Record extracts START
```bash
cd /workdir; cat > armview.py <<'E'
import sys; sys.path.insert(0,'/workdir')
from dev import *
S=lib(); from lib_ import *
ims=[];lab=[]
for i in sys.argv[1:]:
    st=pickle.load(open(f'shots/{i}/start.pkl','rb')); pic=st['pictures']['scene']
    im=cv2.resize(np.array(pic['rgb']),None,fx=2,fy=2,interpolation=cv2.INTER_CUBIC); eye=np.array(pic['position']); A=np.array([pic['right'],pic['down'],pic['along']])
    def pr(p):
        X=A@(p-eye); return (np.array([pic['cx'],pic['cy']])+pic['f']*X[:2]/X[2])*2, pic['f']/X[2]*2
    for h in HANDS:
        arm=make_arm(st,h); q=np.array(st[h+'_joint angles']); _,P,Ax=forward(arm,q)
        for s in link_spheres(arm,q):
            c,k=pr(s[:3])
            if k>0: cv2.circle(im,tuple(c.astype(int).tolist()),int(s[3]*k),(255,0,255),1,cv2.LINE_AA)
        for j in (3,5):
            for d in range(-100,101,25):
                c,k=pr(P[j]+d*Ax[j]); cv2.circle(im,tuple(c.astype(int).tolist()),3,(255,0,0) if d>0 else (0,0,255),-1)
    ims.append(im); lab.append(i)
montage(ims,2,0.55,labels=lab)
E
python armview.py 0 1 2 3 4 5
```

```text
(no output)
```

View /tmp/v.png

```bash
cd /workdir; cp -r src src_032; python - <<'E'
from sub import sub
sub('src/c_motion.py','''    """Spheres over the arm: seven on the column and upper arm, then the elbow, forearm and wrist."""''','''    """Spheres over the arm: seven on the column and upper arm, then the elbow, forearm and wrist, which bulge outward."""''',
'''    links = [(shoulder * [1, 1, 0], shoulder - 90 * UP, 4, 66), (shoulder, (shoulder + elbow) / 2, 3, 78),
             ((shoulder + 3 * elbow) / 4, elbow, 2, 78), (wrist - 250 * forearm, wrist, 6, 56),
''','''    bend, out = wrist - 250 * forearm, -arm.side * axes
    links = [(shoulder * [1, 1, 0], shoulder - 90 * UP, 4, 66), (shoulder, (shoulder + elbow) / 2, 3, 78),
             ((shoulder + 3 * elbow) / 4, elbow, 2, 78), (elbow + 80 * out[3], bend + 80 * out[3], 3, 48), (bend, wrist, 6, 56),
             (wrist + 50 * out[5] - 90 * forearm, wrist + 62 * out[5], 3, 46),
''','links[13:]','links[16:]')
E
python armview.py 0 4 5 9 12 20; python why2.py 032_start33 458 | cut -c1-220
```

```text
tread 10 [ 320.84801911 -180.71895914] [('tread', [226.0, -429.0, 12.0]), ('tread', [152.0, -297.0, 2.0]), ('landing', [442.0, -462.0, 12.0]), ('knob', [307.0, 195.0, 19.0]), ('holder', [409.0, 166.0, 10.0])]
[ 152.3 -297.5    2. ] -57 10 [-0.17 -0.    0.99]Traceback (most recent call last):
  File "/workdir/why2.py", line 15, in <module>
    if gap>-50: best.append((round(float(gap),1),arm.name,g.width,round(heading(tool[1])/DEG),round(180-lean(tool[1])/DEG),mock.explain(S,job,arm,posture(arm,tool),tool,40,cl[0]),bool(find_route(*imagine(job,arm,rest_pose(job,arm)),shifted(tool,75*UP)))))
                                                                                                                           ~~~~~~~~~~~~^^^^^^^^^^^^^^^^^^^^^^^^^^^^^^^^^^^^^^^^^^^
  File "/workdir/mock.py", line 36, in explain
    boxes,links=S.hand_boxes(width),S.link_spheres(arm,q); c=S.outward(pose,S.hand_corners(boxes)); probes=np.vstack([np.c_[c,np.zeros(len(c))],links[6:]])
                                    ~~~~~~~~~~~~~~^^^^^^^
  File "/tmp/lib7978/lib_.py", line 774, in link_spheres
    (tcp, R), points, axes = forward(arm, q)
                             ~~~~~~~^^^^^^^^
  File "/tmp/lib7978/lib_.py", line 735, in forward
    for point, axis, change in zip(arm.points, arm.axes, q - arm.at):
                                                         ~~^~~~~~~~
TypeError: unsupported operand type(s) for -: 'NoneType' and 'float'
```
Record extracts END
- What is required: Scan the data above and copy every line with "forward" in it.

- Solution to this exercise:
        arm=make_arm(st,h); q=np.array(st[h+'_joint angles']); _,P,Ax=forward(arm,q)
    (tcp, R), points, axes = forward(arm, q)
  File "/tmp/lib7978/lib_.py", line 735, in forward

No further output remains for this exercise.